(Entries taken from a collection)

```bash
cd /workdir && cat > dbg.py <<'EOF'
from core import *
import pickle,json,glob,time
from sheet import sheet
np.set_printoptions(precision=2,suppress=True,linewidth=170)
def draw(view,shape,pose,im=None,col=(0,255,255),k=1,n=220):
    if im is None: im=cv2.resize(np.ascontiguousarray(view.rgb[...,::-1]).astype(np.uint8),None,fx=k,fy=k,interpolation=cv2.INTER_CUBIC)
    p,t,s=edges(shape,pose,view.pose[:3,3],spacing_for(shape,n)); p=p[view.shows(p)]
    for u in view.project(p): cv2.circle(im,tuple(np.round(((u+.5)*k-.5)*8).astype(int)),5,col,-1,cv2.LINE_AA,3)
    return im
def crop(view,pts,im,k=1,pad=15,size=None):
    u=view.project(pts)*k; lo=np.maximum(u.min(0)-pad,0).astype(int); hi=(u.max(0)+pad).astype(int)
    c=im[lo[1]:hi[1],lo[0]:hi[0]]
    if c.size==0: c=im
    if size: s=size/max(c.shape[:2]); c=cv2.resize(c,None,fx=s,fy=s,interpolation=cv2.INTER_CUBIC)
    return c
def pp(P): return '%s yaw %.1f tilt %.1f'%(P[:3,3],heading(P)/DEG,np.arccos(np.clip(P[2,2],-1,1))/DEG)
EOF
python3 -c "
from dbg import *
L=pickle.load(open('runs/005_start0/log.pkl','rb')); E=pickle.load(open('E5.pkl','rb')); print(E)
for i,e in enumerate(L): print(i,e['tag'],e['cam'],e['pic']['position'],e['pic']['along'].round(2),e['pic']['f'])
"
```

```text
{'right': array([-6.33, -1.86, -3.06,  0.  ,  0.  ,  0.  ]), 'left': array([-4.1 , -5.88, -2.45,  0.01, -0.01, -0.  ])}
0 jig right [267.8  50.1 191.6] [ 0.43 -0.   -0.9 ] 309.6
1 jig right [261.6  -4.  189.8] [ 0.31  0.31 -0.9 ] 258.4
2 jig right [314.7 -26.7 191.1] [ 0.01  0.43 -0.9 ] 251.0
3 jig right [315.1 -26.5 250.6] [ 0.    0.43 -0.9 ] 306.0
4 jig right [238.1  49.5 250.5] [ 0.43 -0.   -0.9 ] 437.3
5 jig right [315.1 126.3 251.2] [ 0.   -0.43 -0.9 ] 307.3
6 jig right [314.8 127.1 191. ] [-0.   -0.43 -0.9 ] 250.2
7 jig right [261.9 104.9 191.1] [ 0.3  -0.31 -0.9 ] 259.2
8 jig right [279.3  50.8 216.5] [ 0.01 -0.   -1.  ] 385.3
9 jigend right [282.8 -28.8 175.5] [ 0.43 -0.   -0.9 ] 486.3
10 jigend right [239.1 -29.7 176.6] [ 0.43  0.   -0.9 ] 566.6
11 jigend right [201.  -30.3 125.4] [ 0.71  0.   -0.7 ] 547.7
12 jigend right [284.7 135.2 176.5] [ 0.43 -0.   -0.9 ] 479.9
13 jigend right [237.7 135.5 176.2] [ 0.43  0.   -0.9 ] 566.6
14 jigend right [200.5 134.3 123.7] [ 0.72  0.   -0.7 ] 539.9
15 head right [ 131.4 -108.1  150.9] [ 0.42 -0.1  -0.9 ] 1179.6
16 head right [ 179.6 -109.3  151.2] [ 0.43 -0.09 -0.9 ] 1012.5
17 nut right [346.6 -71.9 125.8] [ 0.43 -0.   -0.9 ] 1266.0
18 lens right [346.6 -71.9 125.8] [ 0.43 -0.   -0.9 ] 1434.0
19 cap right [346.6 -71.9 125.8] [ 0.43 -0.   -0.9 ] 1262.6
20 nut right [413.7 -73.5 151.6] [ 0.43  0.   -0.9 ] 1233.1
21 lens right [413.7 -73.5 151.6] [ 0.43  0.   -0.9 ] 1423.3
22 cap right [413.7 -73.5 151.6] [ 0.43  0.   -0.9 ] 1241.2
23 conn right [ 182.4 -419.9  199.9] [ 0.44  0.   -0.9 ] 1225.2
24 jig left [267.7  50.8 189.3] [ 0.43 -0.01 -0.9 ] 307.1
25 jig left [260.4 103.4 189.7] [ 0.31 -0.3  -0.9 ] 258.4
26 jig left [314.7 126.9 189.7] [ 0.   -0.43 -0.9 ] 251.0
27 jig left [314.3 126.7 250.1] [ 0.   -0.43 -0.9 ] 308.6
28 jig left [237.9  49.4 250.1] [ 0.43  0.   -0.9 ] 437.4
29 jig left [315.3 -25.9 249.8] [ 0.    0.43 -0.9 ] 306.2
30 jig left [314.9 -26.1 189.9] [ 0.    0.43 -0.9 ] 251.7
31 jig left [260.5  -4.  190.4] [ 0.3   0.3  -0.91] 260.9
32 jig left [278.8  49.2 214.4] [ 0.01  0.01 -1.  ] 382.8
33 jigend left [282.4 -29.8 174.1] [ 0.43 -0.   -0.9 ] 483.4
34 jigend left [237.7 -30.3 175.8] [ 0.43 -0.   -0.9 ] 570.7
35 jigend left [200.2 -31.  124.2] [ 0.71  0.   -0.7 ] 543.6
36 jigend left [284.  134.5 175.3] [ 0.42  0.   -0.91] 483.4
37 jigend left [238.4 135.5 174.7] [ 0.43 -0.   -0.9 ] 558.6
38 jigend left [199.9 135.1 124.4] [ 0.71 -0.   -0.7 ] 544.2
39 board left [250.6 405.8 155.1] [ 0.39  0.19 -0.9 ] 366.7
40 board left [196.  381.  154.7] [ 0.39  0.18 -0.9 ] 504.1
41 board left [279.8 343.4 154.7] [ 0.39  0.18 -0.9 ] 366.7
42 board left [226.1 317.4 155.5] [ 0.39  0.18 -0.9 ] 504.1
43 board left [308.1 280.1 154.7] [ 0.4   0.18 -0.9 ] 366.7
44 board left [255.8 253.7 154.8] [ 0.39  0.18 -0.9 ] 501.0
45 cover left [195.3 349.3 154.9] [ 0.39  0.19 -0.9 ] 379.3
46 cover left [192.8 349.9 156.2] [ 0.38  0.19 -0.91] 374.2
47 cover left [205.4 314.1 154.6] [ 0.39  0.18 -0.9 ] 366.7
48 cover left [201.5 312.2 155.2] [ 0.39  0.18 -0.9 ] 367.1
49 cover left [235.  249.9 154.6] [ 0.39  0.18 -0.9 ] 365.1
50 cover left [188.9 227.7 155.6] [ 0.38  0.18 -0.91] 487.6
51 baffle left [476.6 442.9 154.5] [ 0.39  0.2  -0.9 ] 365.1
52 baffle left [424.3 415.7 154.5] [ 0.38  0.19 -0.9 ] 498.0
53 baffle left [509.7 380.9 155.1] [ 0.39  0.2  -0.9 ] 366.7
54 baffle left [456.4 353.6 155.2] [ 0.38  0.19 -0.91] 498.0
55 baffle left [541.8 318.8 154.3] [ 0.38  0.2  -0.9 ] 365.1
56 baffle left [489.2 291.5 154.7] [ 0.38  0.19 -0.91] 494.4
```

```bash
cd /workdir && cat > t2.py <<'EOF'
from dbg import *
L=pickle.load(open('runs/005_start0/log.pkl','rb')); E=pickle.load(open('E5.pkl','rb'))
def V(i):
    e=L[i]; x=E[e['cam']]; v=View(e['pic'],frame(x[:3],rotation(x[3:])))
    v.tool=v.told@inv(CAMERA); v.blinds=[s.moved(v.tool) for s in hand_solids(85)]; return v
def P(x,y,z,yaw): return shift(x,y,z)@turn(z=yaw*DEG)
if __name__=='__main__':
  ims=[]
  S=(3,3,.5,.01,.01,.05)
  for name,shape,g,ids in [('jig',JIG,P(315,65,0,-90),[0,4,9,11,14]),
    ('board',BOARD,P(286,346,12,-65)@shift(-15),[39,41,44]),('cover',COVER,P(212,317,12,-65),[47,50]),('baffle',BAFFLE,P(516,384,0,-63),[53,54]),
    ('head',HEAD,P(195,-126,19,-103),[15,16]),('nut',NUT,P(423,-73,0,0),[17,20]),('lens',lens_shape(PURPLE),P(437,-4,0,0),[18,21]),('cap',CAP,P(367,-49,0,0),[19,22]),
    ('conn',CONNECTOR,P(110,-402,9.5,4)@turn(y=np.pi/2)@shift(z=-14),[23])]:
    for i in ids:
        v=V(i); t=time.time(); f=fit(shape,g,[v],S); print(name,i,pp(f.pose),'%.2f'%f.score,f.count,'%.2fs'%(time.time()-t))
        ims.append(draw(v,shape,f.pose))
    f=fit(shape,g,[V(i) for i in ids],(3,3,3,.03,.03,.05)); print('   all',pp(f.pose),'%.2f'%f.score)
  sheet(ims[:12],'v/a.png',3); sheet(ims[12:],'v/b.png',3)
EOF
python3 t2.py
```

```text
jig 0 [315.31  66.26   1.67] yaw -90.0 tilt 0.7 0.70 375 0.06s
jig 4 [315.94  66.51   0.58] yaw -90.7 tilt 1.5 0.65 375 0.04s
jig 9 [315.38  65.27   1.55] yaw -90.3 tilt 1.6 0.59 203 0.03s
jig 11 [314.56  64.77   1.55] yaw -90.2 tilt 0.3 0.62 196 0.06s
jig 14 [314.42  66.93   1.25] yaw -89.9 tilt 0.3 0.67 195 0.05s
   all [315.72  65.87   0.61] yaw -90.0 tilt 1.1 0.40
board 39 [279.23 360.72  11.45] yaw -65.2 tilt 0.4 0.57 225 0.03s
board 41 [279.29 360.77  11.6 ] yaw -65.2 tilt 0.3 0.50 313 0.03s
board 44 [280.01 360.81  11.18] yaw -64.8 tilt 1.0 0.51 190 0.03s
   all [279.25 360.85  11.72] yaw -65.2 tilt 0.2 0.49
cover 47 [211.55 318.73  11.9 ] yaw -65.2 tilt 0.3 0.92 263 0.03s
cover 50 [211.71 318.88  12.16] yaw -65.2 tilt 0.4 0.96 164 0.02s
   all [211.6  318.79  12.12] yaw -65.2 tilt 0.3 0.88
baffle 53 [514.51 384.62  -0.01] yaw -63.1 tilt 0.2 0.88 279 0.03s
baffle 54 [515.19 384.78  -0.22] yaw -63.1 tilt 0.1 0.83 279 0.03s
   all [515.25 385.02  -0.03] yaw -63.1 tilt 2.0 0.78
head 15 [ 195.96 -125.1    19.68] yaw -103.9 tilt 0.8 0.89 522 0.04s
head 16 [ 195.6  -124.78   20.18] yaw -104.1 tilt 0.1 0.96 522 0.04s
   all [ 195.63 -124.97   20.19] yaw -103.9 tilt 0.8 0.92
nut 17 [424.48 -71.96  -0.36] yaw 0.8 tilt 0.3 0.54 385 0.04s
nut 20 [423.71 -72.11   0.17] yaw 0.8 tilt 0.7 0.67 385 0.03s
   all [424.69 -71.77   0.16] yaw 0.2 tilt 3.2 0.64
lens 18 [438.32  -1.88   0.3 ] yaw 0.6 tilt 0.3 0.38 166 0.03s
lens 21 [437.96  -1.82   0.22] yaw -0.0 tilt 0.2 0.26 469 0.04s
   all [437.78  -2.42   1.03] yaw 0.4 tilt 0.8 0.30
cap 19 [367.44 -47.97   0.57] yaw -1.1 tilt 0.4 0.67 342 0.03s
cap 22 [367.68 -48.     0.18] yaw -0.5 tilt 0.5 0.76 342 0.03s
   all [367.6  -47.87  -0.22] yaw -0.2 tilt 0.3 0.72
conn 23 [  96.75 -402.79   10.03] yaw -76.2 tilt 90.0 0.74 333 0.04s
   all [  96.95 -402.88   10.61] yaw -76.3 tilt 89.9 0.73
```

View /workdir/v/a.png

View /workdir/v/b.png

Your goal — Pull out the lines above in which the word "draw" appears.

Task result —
def draw(view,shape,pose,im=None,col=(0,255,255),k=1,n=220):
        ims.append(draw(v,shape,f.pose))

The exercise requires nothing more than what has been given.